Доктор Грен подошел к маленькому стулу у окна, где я люблю сидеть, когда погода чуть налаживается. Иначе оттуда тянет таким холодом, который, кажется, проникает прямо через стекло. За окном — двор, высокий забор и бесконечные поля. Говорят, там за горизонтом — Роскоммон, наверное, так оно и есть.
Там, в полях, течет река, которая летом подхватывает свет и подает им сигналы через мое окно, но кому она сигналит и о чем, я не знаю. Речной свет играет на стеклах. Естественно, я люблю там сидеть.
Но как бы там ни было, а доктор Грен всем своим весом опустился на стул — тут я всегда немного беспокоюсь, потому что это хрупкий стульчик на гнутых ножках, в деревнях женщины любят держать такие у себя в спальнях, чтобы складывать на них одежду, даже если этот стул — единственная приличная вещь в доме. Как уж такой стул попал сюда, одному Богу известно, да и Он-то, наверное, запамятовал.
— Миссис Макналти, вы не помните ли, как все случилось — то есть как вы попали в лечебницу в Слайго? Помните, я говорил вам, что так и не смог отыскать записей об этом? Я поискал снова и снова ничего не нашел. Боюсь, что история вашего пребывания и здесь, и в Слайго утрачена навсегда. Но я продолжу свои поиски и вот еще отправил запрос в Слайго, на случай, если у них там что-то сохранилось. Но вы помните хоть что-нибудь?
— Наверное, и не вспомню. Говорили, что это Постоялый двор Лейтрима. Это я помню.
— Что?
— Лечебницу в Слайго называли Постоялым двором.
— Вот как? Не знал. Отчего же? А-а, — сказал он, едва не рассмеявшись, едва — потому что… конечно.
— Потому что там побывала добрая половина Лейтрима.
— Жалко Лейтрим.
— Да.
— Чудное слово — Лейтрим. Что бы это значило? Ирландское слово, наверное. Ну, конечно, ирландское.
Я улыбнулась ему. Он был похож на мальчишку, который разбил колено, и теперь боль наконец унялась. Детская бодрость, после слез и боли. И тут он снова как-то просел, уходя куда-то в черноту себя, будто крот в землю. Я ответила ему только, чтобы вытащить его обратно.
— Я помню страшные темные дела, утрату и шум, но все это походит на какую-то жуткую потемневшую картину, из тех, что в церквях вешают, уж не знаю зачем, потому что на них ничего нельзя разглядеть.

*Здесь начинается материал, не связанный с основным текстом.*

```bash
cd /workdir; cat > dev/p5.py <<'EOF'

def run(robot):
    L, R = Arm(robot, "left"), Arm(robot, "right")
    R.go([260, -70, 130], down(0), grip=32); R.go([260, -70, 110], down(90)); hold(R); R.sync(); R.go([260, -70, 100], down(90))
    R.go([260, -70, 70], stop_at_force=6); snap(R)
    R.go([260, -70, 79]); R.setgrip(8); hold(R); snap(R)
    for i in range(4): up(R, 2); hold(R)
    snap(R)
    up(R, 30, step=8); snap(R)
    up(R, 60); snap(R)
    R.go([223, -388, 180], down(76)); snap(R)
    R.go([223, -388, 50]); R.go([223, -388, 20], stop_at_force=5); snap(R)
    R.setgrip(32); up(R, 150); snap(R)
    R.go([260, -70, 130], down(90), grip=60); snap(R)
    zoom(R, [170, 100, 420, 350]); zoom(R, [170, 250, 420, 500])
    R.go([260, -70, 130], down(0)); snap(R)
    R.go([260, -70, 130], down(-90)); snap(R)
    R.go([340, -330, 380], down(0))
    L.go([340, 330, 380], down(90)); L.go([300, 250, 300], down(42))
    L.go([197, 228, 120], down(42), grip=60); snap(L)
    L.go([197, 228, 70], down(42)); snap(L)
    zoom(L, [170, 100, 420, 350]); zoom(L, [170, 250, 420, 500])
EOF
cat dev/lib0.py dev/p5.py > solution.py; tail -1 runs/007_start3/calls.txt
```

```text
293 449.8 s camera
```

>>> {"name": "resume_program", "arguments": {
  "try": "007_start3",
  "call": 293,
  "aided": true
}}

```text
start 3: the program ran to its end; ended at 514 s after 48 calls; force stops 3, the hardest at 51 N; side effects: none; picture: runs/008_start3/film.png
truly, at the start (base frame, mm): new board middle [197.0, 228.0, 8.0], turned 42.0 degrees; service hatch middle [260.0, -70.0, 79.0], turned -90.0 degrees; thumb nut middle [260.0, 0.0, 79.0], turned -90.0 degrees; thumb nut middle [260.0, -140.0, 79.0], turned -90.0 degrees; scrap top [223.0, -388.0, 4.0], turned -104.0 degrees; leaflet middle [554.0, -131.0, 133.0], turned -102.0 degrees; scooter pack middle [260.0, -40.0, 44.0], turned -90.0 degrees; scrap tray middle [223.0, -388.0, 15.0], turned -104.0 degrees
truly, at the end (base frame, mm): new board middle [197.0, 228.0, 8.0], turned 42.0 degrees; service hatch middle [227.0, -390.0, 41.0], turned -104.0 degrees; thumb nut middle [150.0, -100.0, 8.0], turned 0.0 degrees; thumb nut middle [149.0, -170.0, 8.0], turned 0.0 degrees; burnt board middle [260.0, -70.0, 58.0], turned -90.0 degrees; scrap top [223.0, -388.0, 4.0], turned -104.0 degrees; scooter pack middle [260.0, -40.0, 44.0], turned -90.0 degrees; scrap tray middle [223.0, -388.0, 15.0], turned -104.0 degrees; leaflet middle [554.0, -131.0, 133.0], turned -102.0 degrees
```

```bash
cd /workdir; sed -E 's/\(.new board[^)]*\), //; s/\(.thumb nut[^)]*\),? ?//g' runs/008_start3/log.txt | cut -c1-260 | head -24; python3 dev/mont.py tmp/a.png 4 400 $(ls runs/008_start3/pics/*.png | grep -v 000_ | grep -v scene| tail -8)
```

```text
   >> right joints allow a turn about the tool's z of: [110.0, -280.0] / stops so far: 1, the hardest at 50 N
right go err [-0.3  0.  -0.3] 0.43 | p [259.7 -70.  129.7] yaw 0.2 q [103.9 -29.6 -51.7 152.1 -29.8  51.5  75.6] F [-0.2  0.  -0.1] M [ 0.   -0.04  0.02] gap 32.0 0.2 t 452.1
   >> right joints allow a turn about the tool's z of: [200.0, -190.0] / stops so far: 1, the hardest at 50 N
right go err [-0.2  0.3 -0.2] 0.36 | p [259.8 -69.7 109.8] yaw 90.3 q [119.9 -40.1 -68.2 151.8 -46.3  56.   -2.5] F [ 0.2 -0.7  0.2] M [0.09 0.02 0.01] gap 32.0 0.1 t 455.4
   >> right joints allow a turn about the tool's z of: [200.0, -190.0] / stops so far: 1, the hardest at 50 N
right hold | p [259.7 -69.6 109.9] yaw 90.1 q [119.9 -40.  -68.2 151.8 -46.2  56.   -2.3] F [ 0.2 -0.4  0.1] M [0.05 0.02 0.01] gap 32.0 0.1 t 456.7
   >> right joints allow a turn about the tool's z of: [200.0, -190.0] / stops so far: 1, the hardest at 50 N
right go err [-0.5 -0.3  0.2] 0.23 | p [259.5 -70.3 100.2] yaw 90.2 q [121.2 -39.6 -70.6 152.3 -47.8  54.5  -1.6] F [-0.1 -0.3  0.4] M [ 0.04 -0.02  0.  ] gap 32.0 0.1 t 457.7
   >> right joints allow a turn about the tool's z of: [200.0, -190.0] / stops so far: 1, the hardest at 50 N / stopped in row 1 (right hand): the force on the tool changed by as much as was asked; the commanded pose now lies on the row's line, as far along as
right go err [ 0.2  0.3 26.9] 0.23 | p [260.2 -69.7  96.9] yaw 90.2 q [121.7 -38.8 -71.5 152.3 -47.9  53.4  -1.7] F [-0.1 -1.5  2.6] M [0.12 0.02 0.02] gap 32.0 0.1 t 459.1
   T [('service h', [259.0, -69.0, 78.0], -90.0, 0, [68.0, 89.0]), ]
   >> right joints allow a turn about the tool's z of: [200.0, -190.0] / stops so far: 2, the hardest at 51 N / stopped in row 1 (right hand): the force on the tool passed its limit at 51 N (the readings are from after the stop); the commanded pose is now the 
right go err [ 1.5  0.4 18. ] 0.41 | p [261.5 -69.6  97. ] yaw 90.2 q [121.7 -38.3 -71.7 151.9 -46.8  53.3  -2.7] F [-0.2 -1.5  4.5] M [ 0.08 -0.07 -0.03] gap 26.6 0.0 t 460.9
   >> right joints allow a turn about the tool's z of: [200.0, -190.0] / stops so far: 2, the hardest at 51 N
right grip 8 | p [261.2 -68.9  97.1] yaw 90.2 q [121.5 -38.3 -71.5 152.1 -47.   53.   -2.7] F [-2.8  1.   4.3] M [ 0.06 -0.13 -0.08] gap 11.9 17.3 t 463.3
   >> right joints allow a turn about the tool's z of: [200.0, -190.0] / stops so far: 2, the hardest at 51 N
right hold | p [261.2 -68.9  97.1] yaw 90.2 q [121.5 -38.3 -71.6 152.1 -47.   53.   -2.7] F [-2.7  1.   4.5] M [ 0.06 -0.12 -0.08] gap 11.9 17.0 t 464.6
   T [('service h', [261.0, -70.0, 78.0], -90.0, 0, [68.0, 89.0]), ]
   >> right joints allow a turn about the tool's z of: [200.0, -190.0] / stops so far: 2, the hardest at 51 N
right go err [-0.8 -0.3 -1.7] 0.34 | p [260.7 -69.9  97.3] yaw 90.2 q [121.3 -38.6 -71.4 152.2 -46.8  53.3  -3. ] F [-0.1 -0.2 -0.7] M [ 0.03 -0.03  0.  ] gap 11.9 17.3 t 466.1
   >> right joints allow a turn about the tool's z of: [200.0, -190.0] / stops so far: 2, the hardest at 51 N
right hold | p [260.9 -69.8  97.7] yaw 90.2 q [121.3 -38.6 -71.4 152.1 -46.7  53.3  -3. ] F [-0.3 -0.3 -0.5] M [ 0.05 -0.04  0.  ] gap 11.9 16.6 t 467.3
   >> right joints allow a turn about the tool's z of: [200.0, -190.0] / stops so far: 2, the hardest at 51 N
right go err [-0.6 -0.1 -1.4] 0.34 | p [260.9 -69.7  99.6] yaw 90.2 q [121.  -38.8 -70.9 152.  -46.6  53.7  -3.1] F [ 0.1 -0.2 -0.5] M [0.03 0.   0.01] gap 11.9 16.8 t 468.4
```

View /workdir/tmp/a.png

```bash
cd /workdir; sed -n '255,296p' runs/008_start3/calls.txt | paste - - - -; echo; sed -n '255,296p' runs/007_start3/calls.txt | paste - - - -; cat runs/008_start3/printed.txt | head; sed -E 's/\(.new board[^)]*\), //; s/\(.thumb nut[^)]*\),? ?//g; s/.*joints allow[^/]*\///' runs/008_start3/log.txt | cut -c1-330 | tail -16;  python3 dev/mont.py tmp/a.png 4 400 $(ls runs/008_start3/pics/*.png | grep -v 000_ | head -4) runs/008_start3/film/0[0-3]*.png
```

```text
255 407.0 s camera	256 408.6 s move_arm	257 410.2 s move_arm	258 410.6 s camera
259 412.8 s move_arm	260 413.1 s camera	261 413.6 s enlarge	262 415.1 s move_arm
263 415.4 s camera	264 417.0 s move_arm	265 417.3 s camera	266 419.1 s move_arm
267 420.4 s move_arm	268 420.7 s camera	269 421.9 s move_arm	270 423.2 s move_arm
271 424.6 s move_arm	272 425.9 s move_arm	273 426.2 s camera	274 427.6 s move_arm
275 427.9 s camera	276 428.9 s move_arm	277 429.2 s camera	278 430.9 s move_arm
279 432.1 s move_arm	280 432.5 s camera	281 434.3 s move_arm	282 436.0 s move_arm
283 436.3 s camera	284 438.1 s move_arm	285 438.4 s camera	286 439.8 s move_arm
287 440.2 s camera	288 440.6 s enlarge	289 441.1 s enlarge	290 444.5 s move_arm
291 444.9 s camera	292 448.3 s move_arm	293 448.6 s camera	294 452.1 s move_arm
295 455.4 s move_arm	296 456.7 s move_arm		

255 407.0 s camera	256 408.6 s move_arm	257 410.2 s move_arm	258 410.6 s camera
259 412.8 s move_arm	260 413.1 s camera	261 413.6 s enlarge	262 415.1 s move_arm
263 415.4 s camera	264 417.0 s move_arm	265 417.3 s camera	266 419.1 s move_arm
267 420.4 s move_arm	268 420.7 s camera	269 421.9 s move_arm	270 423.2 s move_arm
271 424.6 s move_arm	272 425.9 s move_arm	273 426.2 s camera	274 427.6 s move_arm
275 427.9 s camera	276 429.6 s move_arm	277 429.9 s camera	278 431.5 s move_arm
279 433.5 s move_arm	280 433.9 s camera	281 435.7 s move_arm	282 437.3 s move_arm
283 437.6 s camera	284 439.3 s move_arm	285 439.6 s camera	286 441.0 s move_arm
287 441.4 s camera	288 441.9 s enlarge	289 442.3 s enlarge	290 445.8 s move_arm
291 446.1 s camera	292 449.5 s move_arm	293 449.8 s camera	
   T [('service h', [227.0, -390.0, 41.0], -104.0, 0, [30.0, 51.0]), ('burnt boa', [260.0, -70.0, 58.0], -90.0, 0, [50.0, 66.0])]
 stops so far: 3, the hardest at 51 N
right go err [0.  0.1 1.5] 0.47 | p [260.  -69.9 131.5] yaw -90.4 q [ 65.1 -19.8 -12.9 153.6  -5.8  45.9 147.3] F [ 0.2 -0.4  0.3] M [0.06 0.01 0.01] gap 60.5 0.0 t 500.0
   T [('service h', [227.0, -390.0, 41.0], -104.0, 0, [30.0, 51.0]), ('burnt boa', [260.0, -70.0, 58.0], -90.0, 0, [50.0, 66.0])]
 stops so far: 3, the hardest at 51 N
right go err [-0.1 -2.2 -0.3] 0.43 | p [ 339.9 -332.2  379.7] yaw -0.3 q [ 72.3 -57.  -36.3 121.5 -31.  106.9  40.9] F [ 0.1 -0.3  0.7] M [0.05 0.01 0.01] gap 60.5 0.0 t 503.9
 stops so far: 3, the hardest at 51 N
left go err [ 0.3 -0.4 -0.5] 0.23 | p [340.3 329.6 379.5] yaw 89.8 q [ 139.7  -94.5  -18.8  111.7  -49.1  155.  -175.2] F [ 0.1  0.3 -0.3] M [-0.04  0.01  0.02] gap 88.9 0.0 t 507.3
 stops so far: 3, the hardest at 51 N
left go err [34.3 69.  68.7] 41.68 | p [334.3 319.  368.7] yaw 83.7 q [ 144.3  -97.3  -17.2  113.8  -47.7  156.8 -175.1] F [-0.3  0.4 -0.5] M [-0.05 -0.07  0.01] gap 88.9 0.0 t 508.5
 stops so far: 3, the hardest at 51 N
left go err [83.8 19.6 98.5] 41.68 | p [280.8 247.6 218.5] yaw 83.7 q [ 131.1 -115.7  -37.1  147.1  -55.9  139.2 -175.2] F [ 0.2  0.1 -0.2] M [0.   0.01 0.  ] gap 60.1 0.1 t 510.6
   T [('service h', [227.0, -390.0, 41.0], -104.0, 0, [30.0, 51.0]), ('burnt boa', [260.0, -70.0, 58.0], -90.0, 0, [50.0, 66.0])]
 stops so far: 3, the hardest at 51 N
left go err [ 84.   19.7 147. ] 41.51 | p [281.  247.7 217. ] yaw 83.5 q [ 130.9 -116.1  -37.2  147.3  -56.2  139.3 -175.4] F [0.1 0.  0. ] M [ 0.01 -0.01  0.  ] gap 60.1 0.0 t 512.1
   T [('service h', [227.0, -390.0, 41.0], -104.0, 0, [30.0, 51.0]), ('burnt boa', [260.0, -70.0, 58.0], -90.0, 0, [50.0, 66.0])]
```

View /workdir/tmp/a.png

— Миссис Макналти, это же прекрасное описание травматического воспоминания.
— Правда?
— Правда.
И тут он надолго погрузился в молчание. Сидел так долго, будто самый настоящий пациент! Как будто бы он сам тут жил и ему было некуда идти, нечего делать и некого повидать. Так он сидел в ледяном свете. Река, утонувшая в собственной воде и повторно утонувшая в февральских дождях, никак не могла отбрасывать свет. Оконное стекло было строго оконным стеклом. Только замершая зимняя трава далеко внизу подбрасывала ему пару зеленых пятнышек. Его глаза, которые теперь, когда не было бороды, отчего-то казались чище и выразительнее, глядели вперед, будто бы на какой-то предмет неподалеку — так люди обычно глядят с портретов. Я сидела на кровати и безо всякого стеснения разглядывала его, потому что он на меня совсем не глядел. Он всматривался в эту странную часть картины — средний план, — самую таинственную, самую человеческую и самую богатую из всех частей. И из глаз его полились слезы, безупречные человеческие слезы, пока еще не тронутые миром. Река, окно и глаза.